入居者さんの内容は大体のことを把握することが
出来ます。個人情報と言いますか、
どういった経歴をお持ちになっているとかの
情報ですよね。こんな風に私はプライバシー
すれすれのことを書いたりしているんです。
後藤は偽名です。それも、
あれですよ見つかったらクビなんです。
命がけですよね。
そして本題です。彼、陣内心太。
彼が実在していたのも、渋谷区にあった
見世物小屋も事実なんです。私も初めは吃驚しました。まさか現代社会にもそれが存在していたなんて。
本当に悩みましたよ。どちらを取るのが
陣内心太のためなのか。しばらく考えて、
こんな人間もいたんだよと提示するような形で
ネットに公開しようと思いました。それが礼儀なのか、どう思われようがは勝手ですが、自分なりの報いです。彼を見世物にしていた醜い人物たちへも向けてと
いうことも念頭に置いています。
偶然、井の中 蛙さんのような方に
取り上げてもらえるなんて夢にも思ってなかったです。
私はこれからもひっそりと
不動産の仕事をしながらこのサイトを続けます。
違う種類の人間でありますが、
以後お見知りおきください。
それと、私のことはくれぐれも内密にお願いします。
最後になりましたが、
現在の203号室の入居者は梁瀬さんという男性です。
心霊物件マニア GOTO
私はその途端に絶句した。最後の文章である。
これでおそらく後藤という人物は
事実を述べているだろうと思う。
別の仕事をしている石神を呼び起こし、
今すぐ武蔵野市へ行こうと提案する。
急ぎ足で猪塚のもとへ承諾を取りに行った。
時刻は午後四時を回っていた。
承諾を得て車を走らせる。
「一向に連絡がないんですよ」
やはり、彼のもとに危害が及んでいるのか。
いつもより速度を上げる。
「ちょっと早いですよ蛙さん」
耳から耳へとすり抜けるようにアクセルを踏む。
地図に示された場所に『出蔵荘』があった。
ここが、陣内心太が住んでおり、
投稿主の梁瀬さんが住んでいる場所。
車を路上に停め、急ぎ足で降りた。
「ここが、ですね」
裏側の玄関口の方へ回る。
この出蔵荘には八部屋あり、
こちら側が104号室のため、
斜め上の階の入口を見た。
とはいえ、鍵がない。
「どうしましょう」
「管理人を見つけ出して理由を説明しよう」
しかしながら問題の管理人らしき人もおらず、
家もない。
しばらくその場で立ち尽くしていると、
30代半ばほどの男性が一階の
自分の部屋へ戻ってきた。
「すいません」と慌てて声をかける。
彼は驚いた様子でこちらを見た。
「管理人さんの家ってどちらに?」
私は彼にこう聞いた。
「そこの家です、瓦屋根の」
彼は親切に指をさして、場所を教えてくれた。
彼にありがとうと告げ、その家へと足を進めた。
ドアフォンを鳴らし、しばらく待つ。
「もう一度押してみますか?」
と石神の言葉に続き、もう一度それを鳴らした。
数秒か過ぎたのちに老婆が現れた。
その齢は概ね80代であろう。
腰は曲がりその容姿は、思う老婆そのものだった。
「なんでしょう」
少し重みのあるその声が響いた。
「私たちは記者です。
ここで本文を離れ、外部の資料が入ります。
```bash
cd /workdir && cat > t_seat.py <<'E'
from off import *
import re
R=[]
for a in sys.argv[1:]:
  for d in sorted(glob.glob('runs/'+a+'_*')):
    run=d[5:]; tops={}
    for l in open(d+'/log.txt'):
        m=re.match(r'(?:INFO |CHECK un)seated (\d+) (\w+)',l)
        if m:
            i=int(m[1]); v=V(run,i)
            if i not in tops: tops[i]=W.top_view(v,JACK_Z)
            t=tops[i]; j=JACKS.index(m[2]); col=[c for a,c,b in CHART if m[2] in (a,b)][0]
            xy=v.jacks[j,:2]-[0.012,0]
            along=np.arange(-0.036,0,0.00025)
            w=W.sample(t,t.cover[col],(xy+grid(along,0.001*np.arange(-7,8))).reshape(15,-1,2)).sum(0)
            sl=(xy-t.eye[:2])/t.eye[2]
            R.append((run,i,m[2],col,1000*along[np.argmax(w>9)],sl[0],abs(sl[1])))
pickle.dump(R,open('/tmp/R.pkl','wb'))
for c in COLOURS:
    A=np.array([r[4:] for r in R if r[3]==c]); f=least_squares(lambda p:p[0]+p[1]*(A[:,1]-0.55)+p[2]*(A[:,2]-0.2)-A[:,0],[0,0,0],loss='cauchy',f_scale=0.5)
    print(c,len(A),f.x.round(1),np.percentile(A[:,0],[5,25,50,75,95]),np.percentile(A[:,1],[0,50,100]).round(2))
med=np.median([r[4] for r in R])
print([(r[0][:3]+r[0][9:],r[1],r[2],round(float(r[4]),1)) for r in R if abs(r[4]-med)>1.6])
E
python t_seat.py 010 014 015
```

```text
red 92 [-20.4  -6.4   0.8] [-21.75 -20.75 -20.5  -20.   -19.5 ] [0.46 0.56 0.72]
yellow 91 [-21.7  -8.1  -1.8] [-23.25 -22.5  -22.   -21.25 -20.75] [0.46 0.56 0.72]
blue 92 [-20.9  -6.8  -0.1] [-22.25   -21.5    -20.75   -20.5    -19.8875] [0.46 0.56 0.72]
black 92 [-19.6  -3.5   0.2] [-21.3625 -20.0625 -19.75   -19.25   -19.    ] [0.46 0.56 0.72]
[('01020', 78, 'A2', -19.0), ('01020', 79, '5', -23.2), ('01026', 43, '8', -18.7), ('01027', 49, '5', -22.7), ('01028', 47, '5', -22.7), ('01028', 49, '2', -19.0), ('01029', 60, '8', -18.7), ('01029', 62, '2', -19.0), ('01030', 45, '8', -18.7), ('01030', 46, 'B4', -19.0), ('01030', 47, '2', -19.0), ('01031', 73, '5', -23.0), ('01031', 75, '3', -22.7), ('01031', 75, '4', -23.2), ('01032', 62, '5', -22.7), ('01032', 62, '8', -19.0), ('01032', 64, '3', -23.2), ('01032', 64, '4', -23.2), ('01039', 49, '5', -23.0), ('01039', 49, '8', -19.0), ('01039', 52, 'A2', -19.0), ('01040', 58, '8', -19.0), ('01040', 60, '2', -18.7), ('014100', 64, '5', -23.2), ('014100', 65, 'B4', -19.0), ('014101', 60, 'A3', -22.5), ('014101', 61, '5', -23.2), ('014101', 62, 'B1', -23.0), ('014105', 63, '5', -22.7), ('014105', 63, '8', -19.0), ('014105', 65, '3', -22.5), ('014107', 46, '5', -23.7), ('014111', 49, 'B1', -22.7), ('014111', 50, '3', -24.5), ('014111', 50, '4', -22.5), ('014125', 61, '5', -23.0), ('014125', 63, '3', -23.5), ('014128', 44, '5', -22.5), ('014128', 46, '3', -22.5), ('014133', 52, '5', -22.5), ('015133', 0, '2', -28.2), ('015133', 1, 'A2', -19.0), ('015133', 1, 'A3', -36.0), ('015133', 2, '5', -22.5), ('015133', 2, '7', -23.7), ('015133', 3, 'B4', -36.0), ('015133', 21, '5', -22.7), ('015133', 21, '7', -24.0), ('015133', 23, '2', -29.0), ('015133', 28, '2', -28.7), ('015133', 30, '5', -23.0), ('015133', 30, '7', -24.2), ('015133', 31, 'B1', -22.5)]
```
203号室についてご質問が」
老婆はしかと黙り込む。
ライターという名称を避けて記者と言った。
続くように石神が言う。
「確認で、今こちらに住む梁瀬さんと
連絡が取れなくて」
それでも沈黙を続ける。
ようやく老婆は納得し、
部屋のスペアキーを取りに戻った。
階段を上り、203号室の前へたどり着いた。
老婆は階段の下でこちらを見張るように見ている。
二回ノックしても音沙汰がないため、
私が鍵を回しすいません失礼しますと
部屋のドアを開ける。一歩足を踏みしめると、その言葉にならない異臭とともに、息が詰まった。
窓べりで彼はロープで首を吊っていた。
その顔は虚ろな目をしており、
涎や鼻汁をも垂れ流した醜い姿をしている。
あまりの衝撃に全身が震える。
身の毛がよだつとはおそらくこのことを言うのだろう。
身体のありとあらゆる場所から液体が垂れ続けている。そのロープが今はちきれて、嫌な衝撃音と共に
床に落ちた。
その恐ろしい音はしばらく耳にこびりついていた。